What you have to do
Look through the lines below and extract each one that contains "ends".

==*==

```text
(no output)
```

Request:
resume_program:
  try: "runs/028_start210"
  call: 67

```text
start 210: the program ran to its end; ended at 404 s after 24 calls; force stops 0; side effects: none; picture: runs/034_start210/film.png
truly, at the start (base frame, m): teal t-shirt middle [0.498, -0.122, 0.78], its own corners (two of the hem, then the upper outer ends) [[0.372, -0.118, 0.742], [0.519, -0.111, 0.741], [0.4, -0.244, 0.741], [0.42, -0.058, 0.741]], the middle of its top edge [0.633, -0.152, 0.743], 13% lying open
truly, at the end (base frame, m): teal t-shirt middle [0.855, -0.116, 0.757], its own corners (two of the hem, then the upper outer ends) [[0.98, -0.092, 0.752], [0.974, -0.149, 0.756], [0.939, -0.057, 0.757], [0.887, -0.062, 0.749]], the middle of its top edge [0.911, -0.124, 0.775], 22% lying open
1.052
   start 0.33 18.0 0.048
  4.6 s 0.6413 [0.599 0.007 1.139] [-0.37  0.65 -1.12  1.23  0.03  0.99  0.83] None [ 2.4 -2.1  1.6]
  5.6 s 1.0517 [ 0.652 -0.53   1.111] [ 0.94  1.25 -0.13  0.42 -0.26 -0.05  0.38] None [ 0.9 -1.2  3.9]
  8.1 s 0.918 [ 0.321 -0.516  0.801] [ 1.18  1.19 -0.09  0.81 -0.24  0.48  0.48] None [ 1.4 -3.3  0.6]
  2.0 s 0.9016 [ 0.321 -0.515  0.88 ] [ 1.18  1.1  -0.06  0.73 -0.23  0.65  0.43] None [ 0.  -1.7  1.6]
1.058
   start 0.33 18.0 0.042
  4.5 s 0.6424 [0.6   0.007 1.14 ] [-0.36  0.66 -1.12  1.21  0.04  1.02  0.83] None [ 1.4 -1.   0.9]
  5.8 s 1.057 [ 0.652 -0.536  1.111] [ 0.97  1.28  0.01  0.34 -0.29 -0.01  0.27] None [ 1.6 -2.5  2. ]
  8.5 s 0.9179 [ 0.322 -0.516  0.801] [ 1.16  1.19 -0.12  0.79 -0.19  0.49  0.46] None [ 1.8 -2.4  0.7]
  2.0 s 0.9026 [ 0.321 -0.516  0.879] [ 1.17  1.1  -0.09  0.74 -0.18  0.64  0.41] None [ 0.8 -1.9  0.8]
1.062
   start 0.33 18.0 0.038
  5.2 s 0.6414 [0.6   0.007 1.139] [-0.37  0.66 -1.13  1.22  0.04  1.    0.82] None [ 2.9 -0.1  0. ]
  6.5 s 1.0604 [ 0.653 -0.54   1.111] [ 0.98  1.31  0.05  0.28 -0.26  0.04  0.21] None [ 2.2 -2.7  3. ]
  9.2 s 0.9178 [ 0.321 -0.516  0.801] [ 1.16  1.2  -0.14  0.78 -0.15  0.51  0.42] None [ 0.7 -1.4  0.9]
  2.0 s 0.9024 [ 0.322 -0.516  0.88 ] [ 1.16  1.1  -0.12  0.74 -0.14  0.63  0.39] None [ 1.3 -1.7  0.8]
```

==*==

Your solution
truly, at the start (base frame, m): teal t-shirt middle [0.498, -0.122, 0.78], its own corners (two of the hem, then the upper outer ends) [[0.372, -0.118, 0.742], [0.519, -0.111, 0.741], [0.4, -0.244, 0.741], [0.42, -0.058, 0.741]], the middle of its top edge [0.633, -0.152, 0.743], 13% lying open
truly, at the end (base frame, m): teal t-shirt middle [0.855, -0.116, 0.757], its own corners (two of the hem, then the upper outer ends) [[0.98, -0.092, 0.752], [0.974, -0.149, 0.756], [0.939, -0.057, 0.757], [0.887, -0.062, 0.749]], the middle of its top edge [0.911, -0.124, 0.775], 22% lying open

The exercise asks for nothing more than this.